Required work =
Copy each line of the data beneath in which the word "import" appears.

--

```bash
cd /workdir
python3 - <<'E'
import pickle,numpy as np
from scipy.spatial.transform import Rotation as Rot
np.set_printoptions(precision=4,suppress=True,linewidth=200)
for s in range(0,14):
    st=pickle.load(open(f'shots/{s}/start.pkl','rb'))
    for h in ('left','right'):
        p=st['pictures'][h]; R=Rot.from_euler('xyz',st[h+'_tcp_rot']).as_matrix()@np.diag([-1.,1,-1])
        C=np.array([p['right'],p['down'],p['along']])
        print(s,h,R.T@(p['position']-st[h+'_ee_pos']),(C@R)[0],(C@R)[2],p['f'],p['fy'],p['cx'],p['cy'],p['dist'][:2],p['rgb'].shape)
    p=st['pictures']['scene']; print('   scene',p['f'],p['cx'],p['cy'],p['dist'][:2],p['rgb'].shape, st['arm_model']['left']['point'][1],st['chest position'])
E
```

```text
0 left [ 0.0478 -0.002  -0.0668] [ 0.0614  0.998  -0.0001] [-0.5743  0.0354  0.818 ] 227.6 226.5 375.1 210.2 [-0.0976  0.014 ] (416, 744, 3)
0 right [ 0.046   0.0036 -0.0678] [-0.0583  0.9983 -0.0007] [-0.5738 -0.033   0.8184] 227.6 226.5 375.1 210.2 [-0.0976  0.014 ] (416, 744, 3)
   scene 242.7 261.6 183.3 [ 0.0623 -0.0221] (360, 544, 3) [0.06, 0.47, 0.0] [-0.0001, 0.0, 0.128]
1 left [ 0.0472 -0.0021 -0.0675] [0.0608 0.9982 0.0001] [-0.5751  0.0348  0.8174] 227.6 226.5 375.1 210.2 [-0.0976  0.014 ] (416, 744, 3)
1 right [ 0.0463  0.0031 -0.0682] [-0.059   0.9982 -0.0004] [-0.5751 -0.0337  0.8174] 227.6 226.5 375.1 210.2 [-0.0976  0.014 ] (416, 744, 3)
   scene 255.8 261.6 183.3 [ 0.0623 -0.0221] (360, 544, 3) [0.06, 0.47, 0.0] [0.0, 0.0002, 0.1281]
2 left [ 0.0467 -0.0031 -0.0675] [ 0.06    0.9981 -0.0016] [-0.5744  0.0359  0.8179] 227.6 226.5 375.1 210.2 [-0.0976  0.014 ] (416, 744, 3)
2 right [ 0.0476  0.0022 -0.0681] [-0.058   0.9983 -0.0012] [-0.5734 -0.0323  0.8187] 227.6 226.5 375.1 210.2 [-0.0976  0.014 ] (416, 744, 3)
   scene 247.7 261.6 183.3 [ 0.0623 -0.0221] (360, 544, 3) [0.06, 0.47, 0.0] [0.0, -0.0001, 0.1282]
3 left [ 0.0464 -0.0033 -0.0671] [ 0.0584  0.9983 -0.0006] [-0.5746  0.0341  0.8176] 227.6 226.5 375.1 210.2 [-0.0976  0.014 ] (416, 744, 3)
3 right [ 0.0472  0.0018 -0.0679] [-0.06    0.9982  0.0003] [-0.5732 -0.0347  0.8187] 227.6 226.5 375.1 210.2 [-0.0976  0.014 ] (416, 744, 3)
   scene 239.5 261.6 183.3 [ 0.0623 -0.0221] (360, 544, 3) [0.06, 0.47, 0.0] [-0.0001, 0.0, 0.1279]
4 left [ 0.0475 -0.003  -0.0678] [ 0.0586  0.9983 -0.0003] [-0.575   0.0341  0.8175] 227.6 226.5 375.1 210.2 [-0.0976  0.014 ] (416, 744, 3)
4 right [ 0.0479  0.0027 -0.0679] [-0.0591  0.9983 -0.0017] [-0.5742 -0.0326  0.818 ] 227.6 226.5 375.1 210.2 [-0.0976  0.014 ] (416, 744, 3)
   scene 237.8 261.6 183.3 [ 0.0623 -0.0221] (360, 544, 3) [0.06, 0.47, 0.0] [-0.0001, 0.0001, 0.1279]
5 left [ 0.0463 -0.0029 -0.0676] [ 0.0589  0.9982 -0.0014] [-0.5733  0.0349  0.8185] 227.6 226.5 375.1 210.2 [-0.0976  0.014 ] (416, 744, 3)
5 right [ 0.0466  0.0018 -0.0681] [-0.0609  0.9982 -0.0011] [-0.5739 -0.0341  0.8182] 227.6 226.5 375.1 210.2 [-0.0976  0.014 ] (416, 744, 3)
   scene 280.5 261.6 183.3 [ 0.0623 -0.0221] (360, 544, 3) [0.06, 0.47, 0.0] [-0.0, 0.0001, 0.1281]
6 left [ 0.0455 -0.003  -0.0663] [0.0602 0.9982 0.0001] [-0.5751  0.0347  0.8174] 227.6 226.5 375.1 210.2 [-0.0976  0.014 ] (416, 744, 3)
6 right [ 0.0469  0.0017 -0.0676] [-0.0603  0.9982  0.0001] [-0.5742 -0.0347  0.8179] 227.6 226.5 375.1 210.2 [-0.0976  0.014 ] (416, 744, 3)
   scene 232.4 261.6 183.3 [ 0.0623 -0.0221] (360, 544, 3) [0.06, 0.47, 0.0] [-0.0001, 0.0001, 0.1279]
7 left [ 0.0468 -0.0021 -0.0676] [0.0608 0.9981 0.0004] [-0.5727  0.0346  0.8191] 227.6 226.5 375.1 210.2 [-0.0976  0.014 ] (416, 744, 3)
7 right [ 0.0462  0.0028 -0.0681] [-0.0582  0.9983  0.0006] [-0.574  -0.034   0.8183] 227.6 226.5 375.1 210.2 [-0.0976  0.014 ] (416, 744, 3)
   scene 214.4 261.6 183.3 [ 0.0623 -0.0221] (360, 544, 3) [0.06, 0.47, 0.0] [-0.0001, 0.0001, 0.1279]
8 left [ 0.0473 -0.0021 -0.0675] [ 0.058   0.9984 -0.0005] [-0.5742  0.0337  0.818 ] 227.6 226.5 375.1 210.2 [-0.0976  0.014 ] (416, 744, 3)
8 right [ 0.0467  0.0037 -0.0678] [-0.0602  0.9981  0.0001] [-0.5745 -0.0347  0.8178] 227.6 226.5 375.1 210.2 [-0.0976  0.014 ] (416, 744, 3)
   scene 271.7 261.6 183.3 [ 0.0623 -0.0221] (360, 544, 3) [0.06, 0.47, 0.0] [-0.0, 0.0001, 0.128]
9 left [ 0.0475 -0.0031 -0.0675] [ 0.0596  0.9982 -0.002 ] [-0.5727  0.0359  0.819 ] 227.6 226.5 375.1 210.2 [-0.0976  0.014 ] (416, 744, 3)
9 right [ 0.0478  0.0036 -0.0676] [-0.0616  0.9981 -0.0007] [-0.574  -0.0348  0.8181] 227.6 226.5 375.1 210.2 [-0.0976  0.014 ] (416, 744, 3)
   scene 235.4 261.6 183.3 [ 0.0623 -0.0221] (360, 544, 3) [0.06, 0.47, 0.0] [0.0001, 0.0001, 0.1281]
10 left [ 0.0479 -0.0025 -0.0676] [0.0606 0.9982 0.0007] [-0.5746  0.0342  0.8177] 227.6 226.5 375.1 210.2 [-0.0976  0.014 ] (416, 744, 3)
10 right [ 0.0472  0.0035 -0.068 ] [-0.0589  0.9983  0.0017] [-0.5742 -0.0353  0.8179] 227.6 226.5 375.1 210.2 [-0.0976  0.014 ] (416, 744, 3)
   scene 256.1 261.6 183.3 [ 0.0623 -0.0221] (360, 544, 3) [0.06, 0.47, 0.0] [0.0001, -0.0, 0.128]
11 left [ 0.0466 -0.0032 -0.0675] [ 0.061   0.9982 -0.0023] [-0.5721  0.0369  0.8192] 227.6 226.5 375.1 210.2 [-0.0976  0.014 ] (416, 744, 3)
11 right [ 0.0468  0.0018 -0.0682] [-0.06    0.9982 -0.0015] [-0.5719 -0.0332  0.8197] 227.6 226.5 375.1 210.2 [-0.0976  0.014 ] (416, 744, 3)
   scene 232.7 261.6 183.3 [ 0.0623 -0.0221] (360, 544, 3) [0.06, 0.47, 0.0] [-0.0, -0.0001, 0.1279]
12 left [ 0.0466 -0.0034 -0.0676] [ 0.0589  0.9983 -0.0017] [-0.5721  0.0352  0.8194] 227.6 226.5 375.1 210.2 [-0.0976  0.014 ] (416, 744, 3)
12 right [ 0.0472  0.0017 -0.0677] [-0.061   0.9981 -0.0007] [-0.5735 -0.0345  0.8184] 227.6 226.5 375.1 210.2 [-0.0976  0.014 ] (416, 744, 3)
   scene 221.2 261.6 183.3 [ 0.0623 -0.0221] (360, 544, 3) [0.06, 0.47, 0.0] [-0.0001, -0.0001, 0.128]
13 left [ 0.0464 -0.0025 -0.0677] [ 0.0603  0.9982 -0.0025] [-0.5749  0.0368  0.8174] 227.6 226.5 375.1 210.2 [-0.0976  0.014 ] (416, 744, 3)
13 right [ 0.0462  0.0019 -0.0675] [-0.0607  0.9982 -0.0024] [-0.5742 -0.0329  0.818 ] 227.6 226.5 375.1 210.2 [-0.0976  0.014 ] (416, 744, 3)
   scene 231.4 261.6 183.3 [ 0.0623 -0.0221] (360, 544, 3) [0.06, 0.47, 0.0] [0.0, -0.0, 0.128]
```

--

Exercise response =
import pickle,numpy as np
from scipy.spatial.transform import Rotation as Rot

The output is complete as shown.